Les eaux montent dans l’indifférence générale
Dans la proche banlieue de Bangkok, en Thaïlande, le littoral disparaît à toute vitesse tandis que l’eau cerne les quartiers défavorisés. Si scientifiques et jeunes militants tirent bien la sonnette d’alarme, ils peinent à se faire entendre.

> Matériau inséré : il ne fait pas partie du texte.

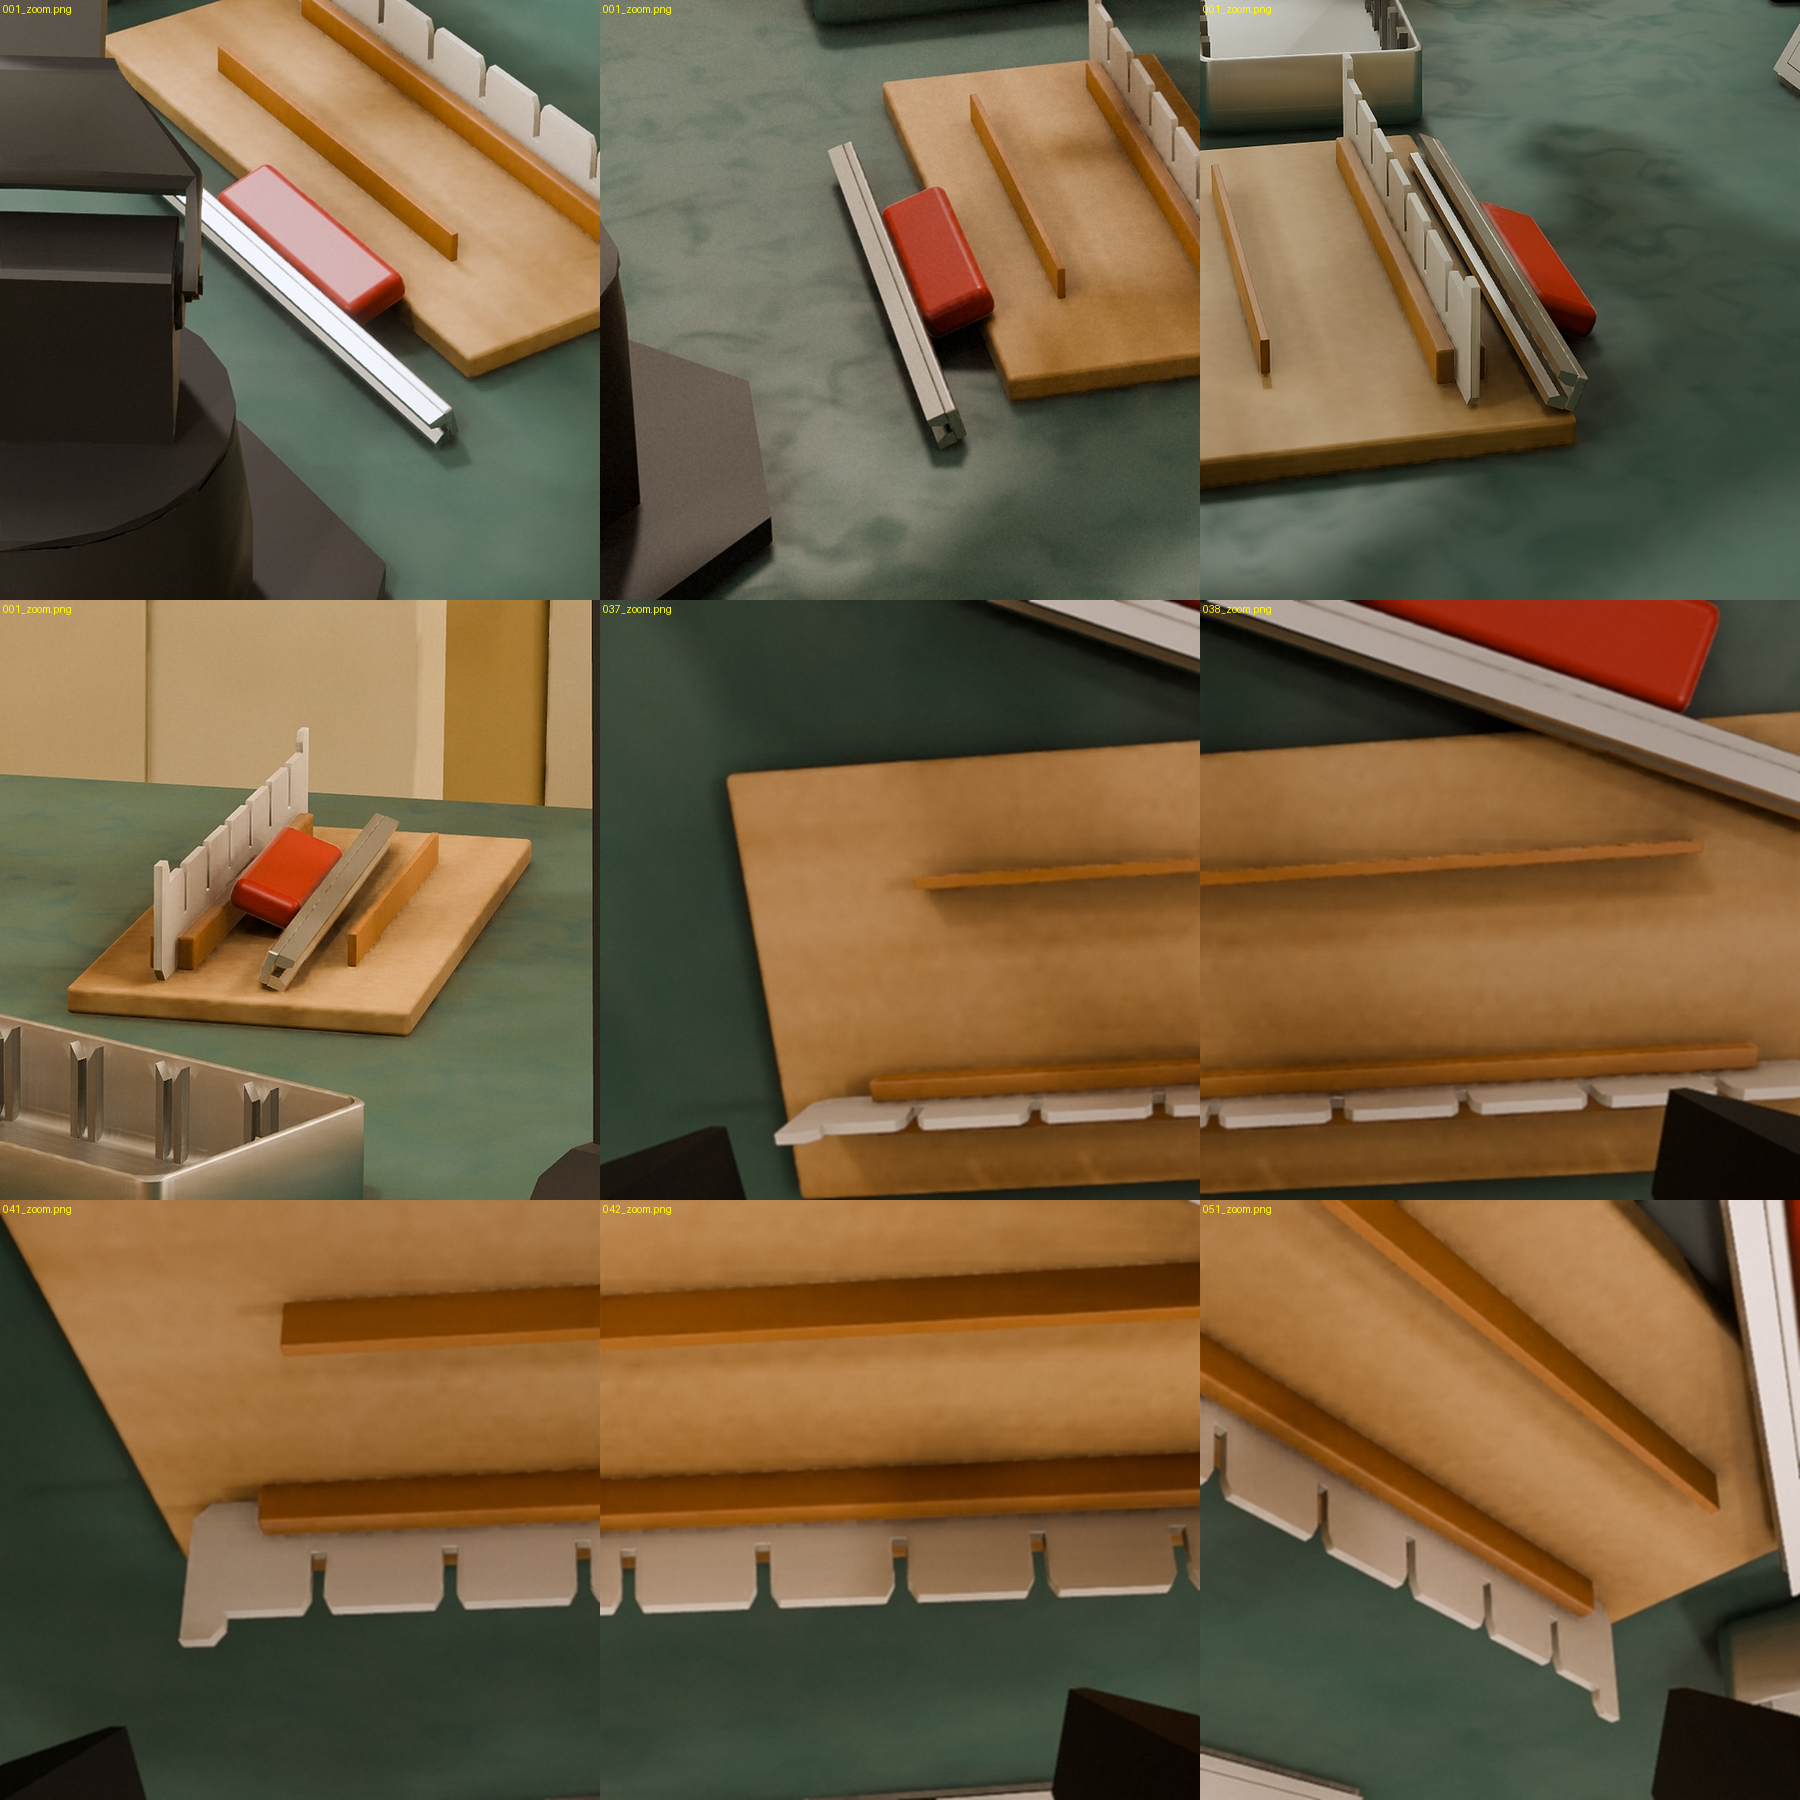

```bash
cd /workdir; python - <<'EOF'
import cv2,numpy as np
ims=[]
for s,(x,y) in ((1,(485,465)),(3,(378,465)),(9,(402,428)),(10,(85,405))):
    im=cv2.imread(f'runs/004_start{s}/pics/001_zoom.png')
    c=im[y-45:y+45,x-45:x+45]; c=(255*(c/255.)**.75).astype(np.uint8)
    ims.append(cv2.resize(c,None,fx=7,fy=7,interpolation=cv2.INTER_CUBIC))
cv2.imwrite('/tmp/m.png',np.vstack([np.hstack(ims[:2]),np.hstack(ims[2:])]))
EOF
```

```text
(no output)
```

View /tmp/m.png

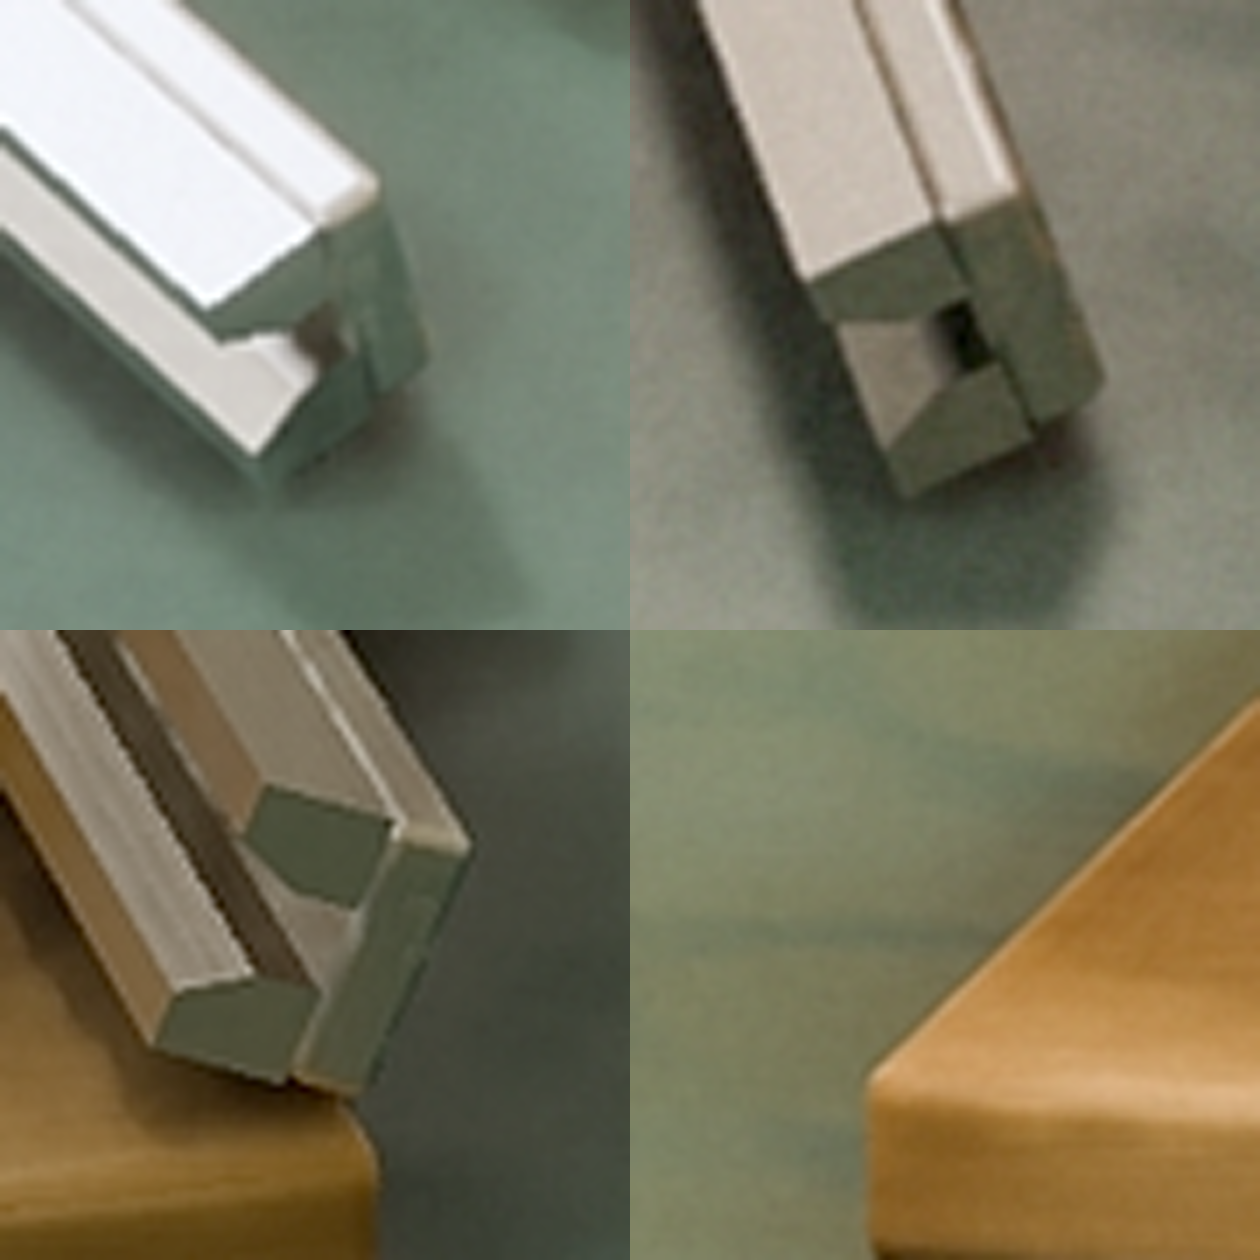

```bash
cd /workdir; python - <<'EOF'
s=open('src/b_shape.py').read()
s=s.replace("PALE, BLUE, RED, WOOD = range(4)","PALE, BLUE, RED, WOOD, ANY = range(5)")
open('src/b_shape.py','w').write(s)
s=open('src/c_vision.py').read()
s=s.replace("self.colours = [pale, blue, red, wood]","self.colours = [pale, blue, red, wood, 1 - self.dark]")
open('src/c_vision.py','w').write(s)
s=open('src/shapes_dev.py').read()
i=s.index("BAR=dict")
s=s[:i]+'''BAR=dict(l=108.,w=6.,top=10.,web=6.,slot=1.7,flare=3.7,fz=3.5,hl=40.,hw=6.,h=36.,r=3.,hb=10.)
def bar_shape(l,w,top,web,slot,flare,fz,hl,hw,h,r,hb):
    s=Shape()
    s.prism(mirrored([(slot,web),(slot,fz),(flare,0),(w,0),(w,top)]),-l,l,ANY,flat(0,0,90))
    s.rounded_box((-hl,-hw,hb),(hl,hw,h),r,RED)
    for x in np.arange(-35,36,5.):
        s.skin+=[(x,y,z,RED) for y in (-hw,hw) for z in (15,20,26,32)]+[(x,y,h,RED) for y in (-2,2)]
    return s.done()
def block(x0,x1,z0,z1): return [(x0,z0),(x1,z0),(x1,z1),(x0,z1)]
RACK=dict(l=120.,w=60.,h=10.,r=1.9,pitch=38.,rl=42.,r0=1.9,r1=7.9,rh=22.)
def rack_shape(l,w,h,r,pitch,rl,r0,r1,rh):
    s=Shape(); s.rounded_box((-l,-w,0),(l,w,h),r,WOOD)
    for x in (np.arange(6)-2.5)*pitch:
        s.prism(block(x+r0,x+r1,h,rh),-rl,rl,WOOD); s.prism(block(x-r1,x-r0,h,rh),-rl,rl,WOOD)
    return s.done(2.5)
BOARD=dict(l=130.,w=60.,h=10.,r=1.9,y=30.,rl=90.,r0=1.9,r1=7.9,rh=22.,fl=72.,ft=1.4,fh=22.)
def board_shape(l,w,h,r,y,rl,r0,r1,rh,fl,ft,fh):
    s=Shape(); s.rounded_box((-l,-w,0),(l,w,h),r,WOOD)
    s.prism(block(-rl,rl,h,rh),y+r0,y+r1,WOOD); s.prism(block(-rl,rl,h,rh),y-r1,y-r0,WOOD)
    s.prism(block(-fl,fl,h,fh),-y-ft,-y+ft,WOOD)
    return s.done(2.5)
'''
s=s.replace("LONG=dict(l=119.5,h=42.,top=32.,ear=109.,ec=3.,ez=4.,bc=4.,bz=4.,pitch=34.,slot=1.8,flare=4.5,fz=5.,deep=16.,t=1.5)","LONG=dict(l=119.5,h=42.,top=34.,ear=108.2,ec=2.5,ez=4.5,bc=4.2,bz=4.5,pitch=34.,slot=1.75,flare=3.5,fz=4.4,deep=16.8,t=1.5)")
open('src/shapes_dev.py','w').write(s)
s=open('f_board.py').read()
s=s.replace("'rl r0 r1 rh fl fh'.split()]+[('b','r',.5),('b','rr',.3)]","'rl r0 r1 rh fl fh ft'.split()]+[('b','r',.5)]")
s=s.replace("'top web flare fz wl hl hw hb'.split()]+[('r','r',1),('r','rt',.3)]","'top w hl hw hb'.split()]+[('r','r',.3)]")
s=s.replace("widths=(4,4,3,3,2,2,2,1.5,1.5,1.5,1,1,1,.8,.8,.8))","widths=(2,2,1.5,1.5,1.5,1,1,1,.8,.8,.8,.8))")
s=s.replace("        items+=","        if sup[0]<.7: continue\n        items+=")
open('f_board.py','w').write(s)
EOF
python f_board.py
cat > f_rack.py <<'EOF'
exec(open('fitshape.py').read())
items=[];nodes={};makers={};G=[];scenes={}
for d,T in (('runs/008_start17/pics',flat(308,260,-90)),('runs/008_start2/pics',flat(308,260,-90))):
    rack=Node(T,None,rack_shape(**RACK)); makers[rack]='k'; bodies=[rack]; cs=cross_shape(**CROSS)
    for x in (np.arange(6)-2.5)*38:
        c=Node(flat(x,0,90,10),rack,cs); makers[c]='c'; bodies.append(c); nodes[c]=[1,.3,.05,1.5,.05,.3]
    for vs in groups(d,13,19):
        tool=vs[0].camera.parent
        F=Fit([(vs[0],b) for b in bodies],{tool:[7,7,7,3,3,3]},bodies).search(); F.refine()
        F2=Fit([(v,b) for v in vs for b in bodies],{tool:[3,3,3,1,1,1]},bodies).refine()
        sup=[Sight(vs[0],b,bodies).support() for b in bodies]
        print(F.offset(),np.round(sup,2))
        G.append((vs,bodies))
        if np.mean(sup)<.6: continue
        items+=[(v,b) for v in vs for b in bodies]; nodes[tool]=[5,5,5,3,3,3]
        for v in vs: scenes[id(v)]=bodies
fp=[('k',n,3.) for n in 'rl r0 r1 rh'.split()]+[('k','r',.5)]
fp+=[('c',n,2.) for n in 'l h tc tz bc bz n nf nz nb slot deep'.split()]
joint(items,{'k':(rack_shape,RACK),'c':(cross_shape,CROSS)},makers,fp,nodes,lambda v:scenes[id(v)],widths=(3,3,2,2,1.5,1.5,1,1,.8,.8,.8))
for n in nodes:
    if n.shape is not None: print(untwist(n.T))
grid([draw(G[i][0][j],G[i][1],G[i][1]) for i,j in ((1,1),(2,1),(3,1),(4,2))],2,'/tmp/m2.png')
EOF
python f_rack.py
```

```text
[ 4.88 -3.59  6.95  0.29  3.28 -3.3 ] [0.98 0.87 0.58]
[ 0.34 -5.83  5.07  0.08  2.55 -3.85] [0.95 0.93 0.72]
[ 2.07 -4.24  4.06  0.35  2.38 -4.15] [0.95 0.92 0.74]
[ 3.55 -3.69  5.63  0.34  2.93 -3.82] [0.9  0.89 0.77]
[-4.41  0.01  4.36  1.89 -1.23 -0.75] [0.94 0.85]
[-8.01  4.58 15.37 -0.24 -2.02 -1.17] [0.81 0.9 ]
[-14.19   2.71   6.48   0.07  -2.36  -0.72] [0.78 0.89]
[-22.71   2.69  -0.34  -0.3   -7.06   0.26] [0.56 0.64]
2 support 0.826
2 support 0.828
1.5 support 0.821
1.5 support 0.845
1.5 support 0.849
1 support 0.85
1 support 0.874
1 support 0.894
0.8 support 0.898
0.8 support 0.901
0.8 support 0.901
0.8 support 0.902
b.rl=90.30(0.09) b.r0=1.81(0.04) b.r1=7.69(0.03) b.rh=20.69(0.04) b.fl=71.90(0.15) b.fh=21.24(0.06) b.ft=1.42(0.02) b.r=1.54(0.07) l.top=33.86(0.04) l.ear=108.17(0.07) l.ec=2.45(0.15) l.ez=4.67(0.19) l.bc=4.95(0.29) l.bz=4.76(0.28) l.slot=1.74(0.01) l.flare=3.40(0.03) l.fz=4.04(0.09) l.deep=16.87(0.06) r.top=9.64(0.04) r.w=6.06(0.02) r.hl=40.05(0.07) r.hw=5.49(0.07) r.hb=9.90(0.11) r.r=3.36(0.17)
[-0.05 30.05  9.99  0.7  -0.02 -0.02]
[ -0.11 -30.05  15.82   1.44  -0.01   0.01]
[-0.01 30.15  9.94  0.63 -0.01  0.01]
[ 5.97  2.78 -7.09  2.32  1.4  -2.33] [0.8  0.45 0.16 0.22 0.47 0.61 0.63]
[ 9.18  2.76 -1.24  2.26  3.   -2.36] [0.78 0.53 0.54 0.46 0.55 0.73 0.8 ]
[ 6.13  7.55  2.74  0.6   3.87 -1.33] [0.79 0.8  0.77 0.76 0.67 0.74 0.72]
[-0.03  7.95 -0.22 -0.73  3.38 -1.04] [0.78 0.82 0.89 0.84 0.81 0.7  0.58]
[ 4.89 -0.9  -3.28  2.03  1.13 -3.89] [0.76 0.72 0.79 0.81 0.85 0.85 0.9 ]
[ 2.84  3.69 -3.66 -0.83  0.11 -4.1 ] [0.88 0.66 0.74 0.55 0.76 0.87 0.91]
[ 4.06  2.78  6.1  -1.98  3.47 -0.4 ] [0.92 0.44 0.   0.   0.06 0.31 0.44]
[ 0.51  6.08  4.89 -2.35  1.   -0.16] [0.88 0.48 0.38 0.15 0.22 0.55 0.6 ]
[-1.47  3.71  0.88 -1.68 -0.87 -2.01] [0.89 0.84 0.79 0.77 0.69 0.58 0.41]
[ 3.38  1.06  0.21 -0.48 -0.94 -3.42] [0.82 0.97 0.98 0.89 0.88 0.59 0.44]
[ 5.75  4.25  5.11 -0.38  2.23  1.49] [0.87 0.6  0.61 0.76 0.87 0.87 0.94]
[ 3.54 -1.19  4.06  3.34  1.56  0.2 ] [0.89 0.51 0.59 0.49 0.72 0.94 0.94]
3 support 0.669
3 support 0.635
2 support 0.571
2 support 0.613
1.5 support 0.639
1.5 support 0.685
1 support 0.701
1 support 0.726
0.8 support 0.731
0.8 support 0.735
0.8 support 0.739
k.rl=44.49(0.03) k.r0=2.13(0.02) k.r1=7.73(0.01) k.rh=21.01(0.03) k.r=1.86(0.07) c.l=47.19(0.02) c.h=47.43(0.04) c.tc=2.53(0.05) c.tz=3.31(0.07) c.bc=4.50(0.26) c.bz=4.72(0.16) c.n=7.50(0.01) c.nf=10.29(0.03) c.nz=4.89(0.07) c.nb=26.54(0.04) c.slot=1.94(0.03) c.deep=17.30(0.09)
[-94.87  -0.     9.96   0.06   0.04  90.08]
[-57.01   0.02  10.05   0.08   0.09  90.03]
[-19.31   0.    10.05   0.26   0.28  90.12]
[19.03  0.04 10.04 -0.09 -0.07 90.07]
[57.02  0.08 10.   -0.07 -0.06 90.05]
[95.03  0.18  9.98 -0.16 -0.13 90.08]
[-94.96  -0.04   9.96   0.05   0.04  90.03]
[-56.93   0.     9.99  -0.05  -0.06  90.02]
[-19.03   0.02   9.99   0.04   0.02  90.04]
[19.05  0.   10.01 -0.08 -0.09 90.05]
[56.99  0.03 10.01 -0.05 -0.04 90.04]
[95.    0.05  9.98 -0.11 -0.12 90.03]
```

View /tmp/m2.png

Abritée du soleil tropical par une tonnelle de feuilles tressées, Samorn Kangsamut fouille frénétiquement une pile de papiers plastifiés. Articles de journaux, cartes satellites, photos d’époque, études scientifiques… La masse d’information est implacable. « Notre village va bientôt disparaître sous les eaux », s’exclame la matriarche de Ban Khun Samut. Ce petit village de pêcheurs est posté sur le littoral du golfe de Thaïlande, non loin de Bangkok.
« Cela fait 20 ans que je tire la sonnette d’alarme, mais le gouvernement m’a répondu qu’il ne pouvait rien y faire. »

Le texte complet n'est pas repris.